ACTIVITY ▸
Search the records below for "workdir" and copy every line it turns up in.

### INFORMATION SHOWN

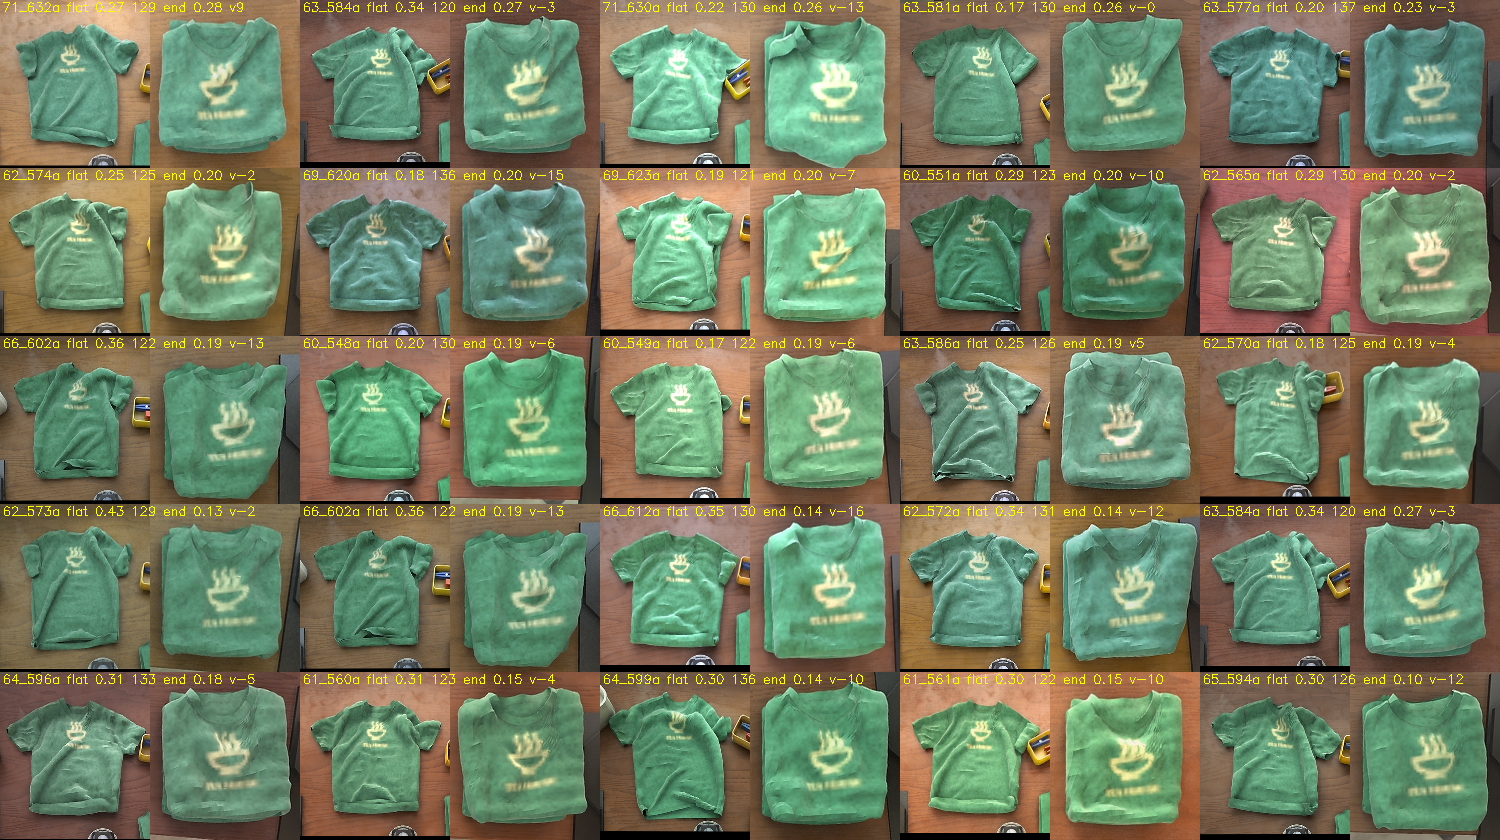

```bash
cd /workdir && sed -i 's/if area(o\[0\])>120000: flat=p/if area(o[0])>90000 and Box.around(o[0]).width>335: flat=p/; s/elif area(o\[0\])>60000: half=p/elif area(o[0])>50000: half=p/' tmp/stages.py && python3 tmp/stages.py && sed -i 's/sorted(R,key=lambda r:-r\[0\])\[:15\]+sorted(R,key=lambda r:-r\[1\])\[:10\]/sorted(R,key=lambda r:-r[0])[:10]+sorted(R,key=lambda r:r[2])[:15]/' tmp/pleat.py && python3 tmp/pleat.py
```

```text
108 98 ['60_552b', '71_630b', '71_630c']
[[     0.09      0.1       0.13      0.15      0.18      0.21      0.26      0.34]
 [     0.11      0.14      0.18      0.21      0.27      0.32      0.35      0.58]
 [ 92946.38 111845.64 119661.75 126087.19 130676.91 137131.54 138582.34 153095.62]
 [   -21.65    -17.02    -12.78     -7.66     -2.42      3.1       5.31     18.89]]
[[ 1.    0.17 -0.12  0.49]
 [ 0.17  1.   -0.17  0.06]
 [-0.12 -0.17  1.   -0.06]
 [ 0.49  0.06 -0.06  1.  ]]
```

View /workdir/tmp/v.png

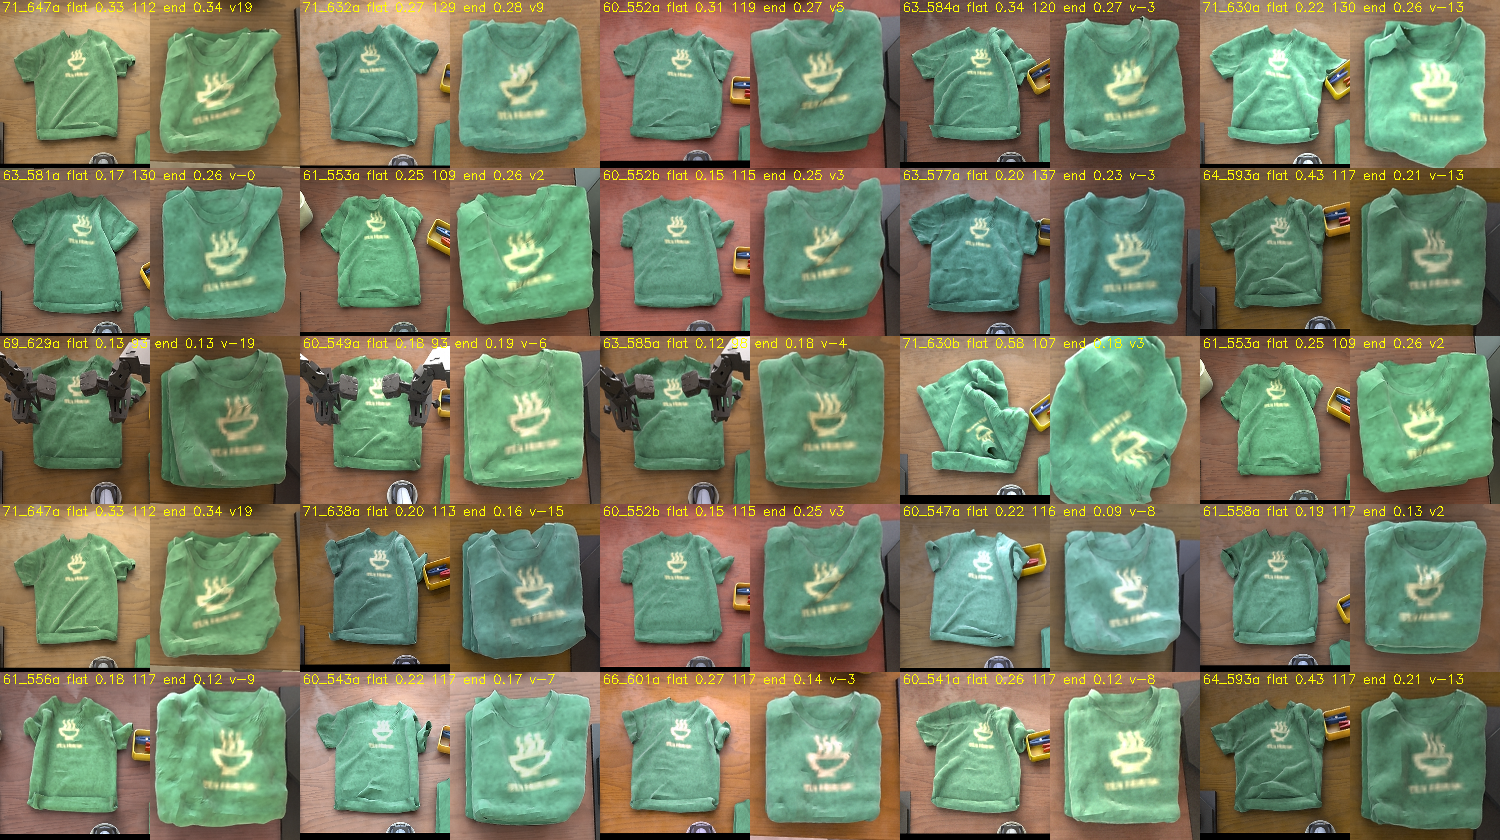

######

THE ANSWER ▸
cd /workdir && sed -i 's/if area(o\[0\])>120000: flat=p/if area(o[0])>90000 and Box.around(o[0]).width>335: flat=p/; s/elif area(o\[0\])>60000: half=p/elif area(o[0])>50000: half=p/' tmp/stages.py && python3 tmp/stages.py && sed -i 's/sorted(R,key=lambda r:-r\[0\])\[:15\]+sorted(R,key=lambda r:-r\[1\])\[:10\]/sorted(R,key=lambda r:-r[0])[:10]+sorted(R,key=lambda r:r[2])[:15]/' tmp/pleat.py && python3 tmp/pleat.py
View /workdir/tmp/v.png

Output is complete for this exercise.